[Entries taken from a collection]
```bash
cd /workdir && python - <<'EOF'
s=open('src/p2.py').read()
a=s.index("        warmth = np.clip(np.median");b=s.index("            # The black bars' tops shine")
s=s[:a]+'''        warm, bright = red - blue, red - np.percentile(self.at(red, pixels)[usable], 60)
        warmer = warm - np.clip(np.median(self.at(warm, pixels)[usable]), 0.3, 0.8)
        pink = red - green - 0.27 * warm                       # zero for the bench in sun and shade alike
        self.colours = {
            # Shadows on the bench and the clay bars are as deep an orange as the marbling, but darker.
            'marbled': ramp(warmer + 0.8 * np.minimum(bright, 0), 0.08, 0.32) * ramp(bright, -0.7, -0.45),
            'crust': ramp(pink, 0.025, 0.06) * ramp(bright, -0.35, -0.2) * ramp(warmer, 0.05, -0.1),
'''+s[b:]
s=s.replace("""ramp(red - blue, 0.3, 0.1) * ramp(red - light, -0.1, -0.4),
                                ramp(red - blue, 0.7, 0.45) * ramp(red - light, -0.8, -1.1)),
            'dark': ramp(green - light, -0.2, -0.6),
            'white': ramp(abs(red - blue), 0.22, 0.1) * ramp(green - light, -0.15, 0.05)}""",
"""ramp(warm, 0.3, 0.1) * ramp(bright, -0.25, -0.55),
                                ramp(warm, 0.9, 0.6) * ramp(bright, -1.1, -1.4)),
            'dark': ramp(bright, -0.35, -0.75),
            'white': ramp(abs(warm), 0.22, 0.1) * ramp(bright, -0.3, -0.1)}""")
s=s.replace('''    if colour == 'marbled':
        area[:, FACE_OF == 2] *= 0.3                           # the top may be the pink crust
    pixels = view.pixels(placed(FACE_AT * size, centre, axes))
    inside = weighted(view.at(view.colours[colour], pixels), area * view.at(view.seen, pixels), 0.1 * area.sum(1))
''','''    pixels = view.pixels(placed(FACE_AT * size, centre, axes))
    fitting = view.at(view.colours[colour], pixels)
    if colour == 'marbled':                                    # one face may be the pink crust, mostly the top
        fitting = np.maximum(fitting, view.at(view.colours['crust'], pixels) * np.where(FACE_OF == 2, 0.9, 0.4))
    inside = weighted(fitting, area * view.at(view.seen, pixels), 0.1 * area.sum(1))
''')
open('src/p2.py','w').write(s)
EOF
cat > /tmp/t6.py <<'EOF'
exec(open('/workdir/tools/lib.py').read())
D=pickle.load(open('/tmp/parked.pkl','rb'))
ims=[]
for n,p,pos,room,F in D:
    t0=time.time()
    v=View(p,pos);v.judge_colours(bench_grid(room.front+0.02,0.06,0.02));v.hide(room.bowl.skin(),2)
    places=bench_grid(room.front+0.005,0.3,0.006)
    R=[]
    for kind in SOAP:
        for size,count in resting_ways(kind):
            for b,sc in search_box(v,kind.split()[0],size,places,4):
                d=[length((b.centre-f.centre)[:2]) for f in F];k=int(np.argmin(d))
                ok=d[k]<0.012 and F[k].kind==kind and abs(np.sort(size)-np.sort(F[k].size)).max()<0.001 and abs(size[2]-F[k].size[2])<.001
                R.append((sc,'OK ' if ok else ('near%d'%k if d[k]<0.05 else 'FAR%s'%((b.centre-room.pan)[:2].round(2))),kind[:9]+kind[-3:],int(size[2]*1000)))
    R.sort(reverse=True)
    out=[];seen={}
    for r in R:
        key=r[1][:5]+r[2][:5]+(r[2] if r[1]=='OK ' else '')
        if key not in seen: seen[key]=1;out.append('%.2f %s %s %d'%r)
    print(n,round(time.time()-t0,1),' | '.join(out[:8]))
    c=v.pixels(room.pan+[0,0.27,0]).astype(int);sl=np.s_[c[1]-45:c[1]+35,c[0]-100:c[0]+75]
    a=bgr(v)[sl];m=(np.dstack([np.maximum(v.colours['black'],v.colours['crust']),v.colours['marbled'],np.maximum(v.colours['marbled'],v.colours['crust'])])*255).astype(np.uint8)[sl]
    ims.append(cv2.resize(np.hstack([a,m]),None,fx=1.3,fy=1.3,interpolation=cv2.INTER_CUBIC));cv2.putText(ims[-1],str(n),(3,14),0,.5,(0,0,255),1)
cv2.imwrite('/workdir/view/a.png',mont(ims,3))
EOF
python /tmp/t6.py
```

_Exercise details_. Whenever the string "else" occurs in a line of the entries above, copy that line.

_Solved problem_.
                R.append((sc,'OK ' if ok else ('near%d'%k if d[k]<0.05 else 'FAR%s'%((b.centre-room.pan)[:2].round(2))),kind[:9]+kind[-3:],int(size[2]*1000)))
        key=r[1][:5]+r[2][:5]+(r[2] if r[1]=='OK ' else '')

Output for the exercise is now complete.